En aquellas épocas se cometieron muchos abusos, pero la gente no sabía dónde se escondían todas las maldades cometidas. Hoy sí, un poco más. Sabemos los actos y los nombres de quienes abusaron de la inocencia y lastimaron a los niños.
Por eso, aquella confianza que mis padres depositaban en ciertas personas respetables, hoy yo no la tengo.

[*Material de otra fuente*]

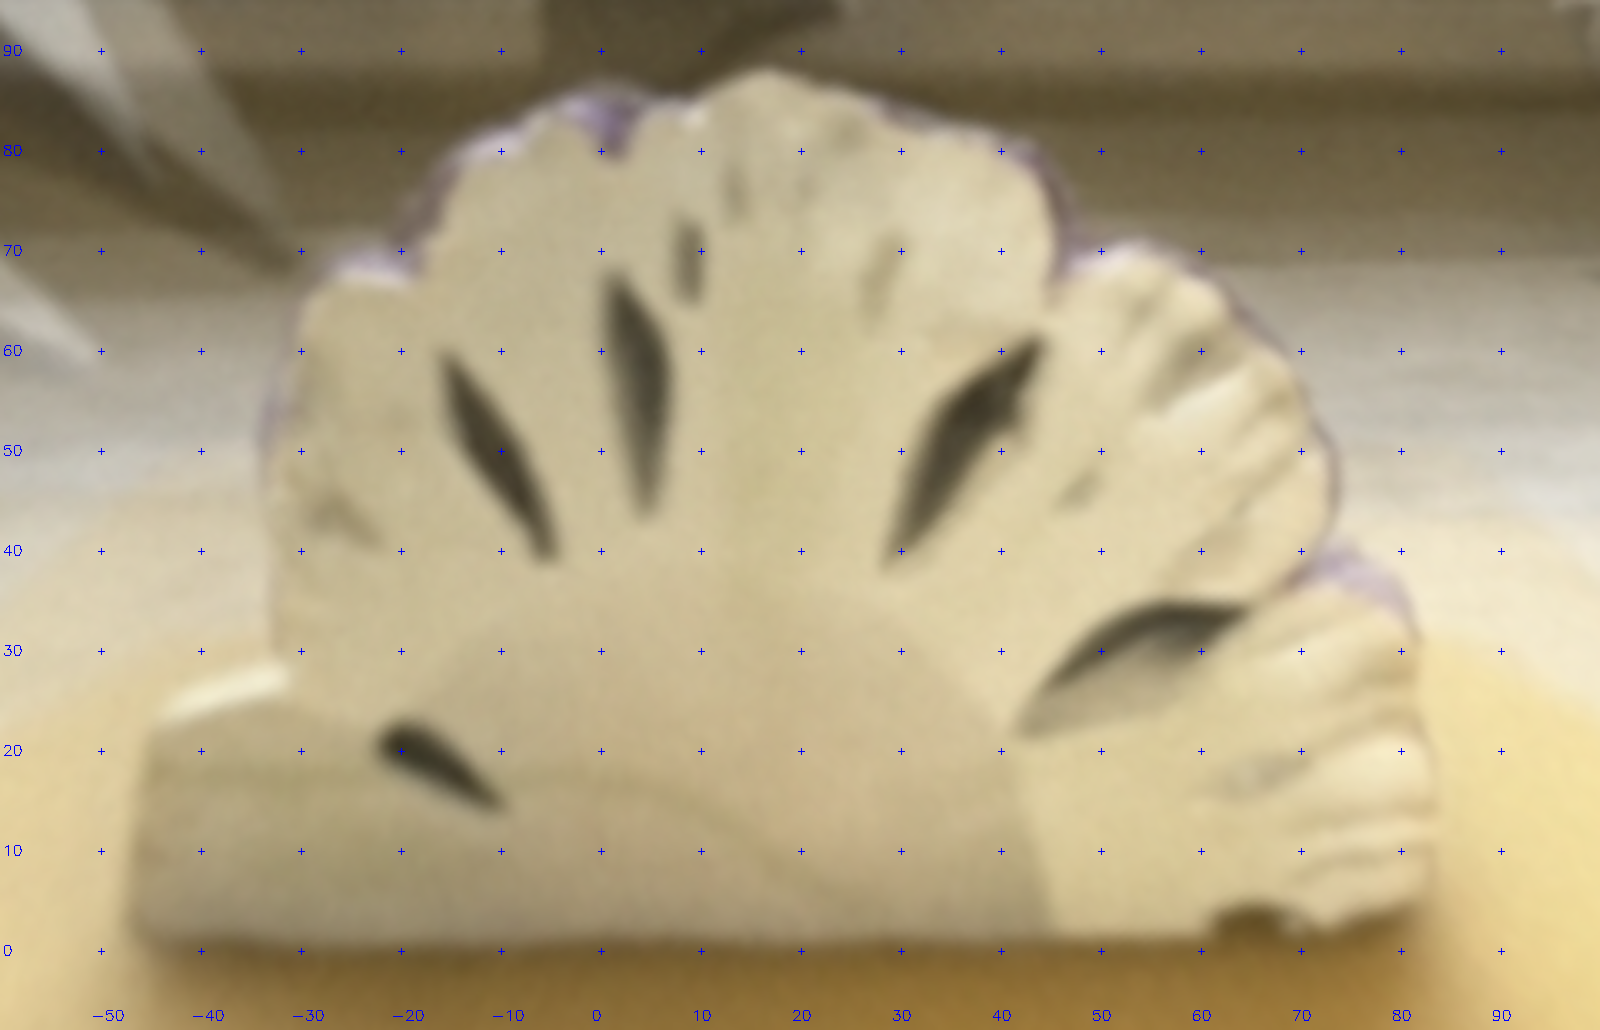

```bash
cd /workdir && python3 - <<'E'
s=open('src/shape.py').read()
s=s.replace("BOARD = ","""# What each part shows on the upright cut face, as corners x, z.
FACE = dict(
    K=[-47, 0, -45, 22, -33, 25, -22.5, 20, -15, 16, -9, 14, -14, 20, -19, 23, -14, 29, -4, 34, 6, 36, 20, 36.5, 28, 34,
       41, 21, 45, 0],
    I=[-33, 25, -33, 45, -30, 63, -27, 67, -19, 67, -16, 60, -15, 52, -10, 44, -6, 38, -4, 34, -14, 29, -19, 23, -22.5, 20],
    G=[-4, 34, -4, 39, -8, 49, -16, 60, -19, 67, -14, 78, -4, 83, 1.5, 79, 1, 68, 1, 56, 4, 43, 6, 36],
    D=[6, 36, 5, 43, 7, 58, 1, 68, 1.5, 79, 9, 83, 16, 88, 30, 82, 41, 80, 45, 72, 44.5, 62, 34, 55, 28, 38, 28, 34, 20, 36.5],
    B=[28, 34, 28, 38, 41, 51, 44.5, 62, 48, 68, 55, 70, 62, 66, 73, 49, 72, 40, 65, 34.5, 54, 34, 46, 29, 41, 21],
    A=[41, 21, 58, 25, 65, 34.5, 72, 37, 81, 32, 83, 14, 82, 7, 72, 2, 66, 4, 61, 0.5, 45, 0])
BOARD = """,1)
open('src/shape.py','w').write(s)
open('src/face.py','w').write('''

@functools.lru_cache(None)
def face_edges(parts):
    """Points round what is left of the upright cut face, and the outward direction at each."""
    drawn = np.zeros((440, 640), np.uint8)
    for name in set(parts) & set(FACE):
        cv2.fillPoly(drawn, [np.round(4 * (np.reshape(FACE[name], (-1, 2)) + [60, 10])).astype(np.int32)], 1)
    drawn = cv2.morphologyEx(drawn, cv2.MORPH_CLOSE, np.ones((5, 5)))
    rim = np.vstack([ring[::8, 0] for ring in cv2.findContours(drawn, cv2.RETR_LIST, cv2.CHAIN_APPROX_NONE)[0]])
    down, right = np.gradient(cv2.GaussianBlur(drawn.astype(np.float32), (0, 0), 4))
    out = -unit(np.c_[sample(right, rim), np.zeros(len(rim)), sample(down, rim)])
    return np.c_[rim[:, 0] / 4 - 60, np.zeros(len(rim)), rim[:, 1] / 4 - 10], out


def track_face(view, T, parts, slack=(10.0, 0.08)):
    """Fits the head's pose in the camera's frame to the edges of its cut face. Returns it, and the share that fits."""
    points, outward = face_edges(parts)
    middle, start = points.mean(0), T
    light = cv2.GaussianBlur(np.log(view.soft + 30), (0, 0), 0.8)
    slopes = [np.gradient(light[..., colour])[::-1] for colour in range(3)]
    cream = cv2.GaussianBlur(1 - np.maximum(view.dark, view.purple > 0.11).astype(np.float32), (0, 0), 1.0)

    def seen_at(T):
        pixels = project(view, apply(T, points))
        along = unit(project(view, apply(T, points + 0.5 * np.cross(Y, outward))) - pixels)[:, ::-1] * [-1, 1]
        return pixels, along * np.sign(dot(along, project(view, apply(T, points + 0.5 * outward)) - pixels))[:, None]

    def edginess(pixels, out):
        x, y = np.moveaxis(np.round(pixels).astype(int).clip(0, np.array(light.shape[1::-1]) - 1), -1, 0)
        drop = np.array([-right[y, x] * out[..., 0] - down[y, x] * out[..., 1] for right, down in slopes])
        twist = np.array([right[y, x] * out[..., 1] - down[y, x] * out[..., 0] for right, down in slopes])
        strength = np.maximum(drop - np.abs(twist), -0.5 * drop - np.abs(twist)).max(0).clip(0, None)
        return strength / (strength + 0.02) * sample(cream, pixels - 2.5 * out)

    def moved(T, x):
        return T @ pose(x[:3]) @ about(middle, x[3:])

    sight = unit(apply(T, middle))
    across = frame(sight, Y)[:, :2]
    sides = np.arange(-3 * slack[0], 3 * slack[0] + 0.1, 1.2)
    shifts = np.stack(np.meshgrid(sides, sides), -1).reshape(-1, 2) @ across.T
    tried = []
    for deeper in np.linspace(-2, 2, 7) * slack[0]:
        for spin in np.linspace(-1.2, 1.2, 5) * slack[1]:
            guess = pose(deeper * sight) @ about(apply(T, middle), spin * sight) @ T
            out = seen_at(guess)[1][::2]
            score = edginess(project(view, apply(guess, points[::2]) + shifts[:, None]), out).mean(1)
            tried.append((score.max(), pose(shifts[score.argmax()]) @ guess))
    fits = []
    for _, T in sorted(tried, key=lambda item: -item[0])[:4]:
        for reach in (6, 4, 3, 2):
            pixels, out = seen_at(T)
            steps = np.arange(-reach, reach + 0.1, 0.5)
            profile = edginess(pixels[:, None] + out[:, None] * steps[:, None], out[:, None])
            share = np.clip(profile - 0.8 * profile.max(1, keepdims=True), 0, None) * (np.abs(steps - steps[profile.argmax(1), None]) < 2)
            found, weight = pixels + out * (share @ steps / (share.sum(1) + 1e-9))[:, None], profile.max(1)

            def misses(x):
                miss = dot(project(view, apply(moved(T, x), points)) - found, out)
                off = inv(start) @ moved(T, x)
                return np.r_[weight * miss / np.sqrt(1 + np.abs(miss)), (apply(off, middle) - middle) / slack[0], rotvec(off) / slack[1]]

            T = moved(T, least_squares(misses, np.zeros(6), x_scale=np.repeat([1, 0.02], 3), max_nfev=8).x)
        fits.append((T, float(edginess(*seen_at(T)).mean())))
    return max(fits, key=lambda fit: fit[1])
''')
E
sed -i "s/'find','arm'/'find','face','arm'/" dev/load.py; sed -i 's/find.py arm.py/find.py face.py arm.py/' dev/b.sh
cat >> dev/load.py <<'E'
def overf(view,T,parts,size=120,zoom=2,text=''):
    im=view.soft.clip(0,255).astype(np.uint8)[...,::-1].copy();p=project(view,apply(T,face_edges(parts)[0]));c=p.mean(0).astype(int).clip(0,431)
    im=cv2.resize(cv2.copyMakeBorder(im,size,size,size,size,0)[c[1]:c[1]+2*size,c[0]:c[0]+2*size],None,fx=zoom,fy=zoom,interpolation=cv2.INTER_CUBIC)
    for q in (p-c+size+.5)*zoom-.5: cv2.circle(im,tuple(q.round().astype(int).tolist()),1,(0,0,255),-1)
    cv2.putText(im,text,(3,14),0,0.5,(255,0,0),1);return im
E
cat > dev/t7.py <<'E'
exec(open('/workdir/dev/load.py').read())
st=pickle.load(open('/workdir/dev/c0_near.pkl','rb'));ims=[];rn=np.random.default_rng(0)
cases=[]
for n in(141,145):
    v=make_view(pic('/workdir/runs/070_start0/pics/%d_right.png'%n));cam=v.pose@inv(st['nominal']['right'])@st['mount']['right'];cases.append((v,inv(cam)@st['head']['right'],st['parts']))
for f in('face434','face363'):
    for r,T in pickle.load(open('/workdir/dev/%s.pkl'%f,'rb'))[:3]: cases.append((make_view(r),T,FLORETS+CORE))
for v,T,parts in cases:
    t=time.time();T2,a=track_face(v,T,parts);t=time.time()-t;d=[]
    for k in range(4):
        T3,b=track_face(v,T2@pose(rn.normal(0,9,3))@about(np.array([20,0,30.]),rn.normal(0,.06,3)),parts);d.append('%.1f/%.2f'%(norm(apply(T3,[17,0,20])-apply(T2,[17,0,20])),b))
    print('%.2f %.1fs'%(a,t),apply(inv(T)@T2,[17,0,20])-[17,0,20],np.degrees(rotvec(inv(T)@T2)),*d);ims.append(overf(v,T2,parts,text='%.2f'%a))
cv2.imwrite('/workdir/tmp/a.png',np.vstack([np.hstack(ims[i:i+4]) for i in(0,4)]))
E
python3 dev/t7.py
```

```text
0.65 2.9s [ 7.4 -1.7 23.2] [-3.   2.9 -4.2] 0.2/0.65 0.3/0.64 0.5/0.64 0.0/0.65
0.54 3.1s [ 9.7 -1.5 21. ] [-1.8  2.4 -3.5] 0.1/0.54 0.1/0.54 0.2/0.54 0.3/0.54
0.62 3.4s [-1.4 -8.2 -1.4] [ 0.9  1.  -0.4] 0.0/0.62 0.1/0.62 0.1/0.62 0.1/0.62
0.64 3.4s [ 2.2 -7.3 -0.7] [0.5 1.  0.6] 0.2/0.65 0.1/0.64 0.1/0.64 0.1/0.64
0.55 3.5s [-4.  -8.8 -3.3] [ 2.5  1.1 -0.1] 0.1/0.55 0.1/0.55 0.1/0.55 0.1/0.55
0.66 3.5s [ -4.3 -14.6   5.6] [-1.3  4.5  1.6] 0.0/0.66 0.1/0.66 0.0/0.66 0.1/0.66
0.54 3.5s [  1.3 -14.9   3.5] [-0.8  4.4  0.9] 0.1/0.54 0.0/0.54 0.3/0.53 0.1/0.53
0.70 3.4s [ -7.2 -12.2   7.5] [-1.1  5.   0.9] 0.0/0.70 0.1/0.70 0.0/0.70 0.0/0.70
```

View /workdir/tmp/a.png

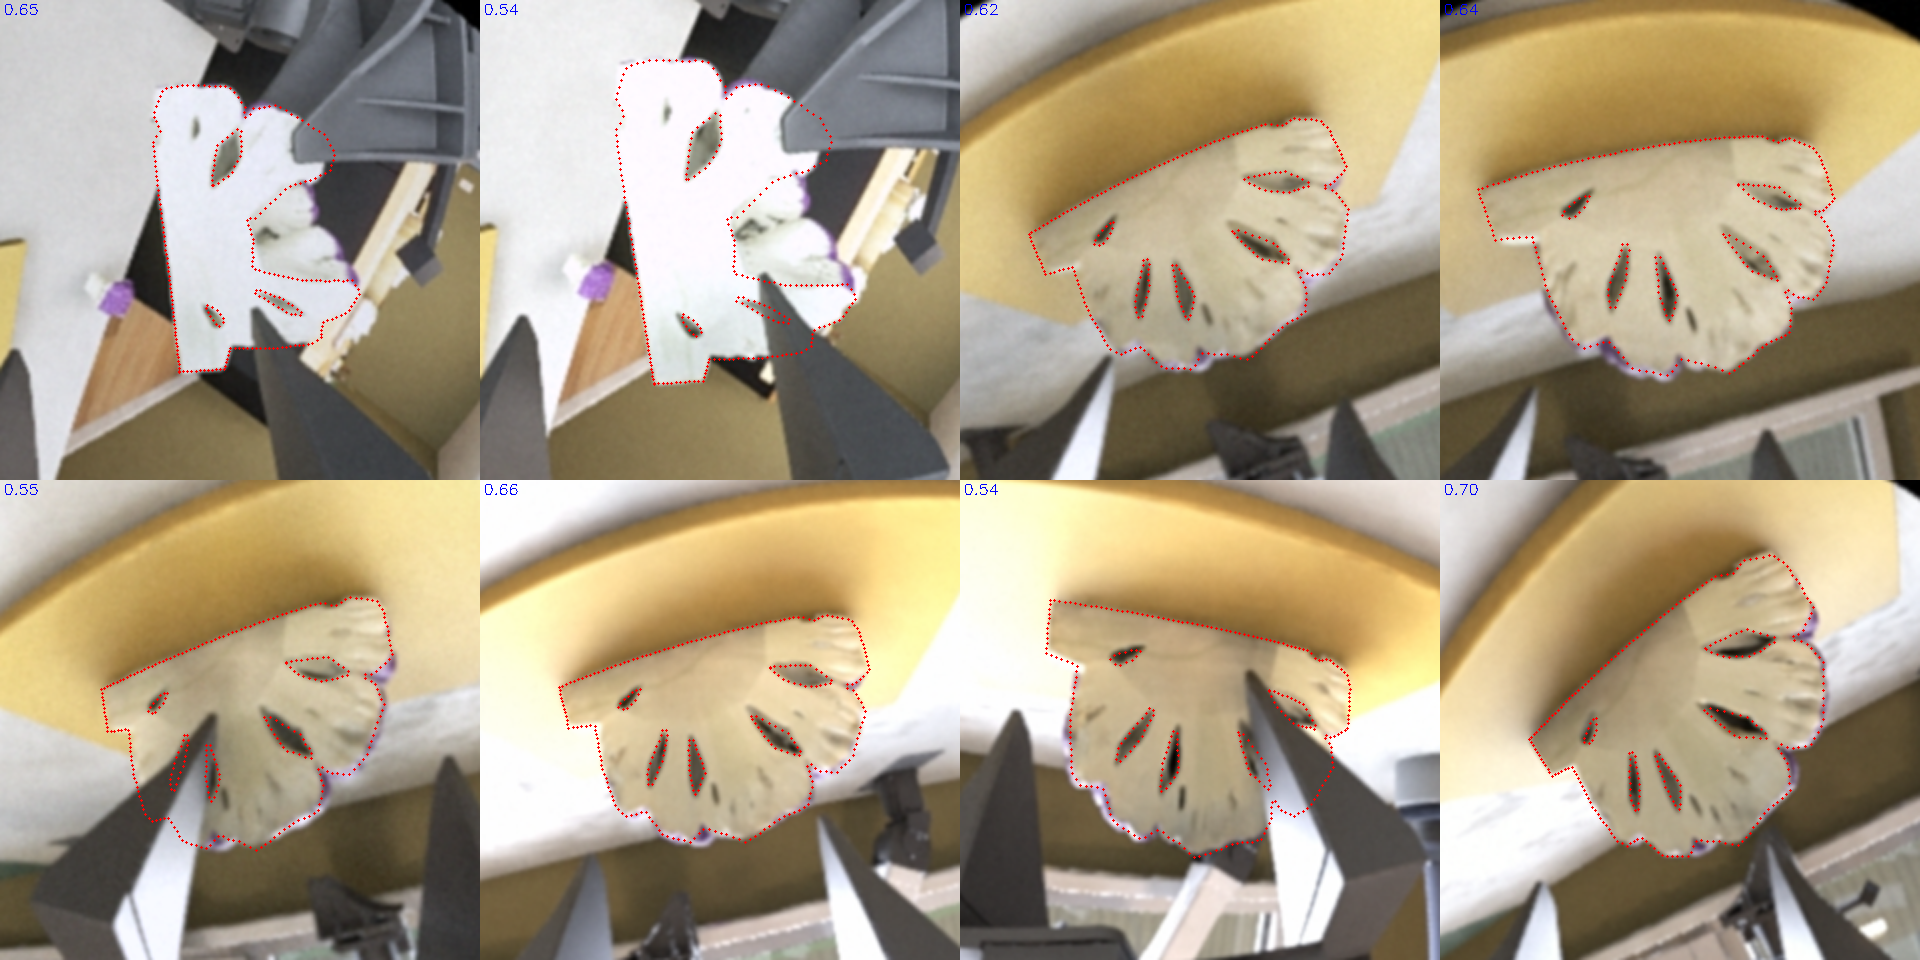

De niño, parecía muy lindo que me internaran en un seminario, y también de adolescente. Pero manos de pervertidos, que solo dañan la inocencia pura del alma, me han hecho perder la fe y aborrecer la imagen que tenía del clero. La confianza se deshizo, y la perdí para siempre.
Pero mi valor me salvó. Cuando vi la intención del perverso abusador, me defendí. Todavía recuerdo cómo el cura se retorcía en el suelo cuando recibió la tremenda patada que le metí en los testículos. Me alegra al menos poder decir que nunca más se atrevió a tocarme.
Cierto, no lo llegó a hacer, pero si quebró algo dentro de mí: la confianza. Sí, mi valor me salvó. Pero no a otros millares niños que si fueron abusados. Creen los hipócritas que los millones de indemnización los salvará de la prisión. Tal vez. Pero el pecado no se lava ni el alma se limpia con dinero. Sus víctimas nunca se olvidarán. La fe se quebró, se hizo pedazos, y el ser ingenuo que un día fueron nunca regresará a ser el mismo de ayer.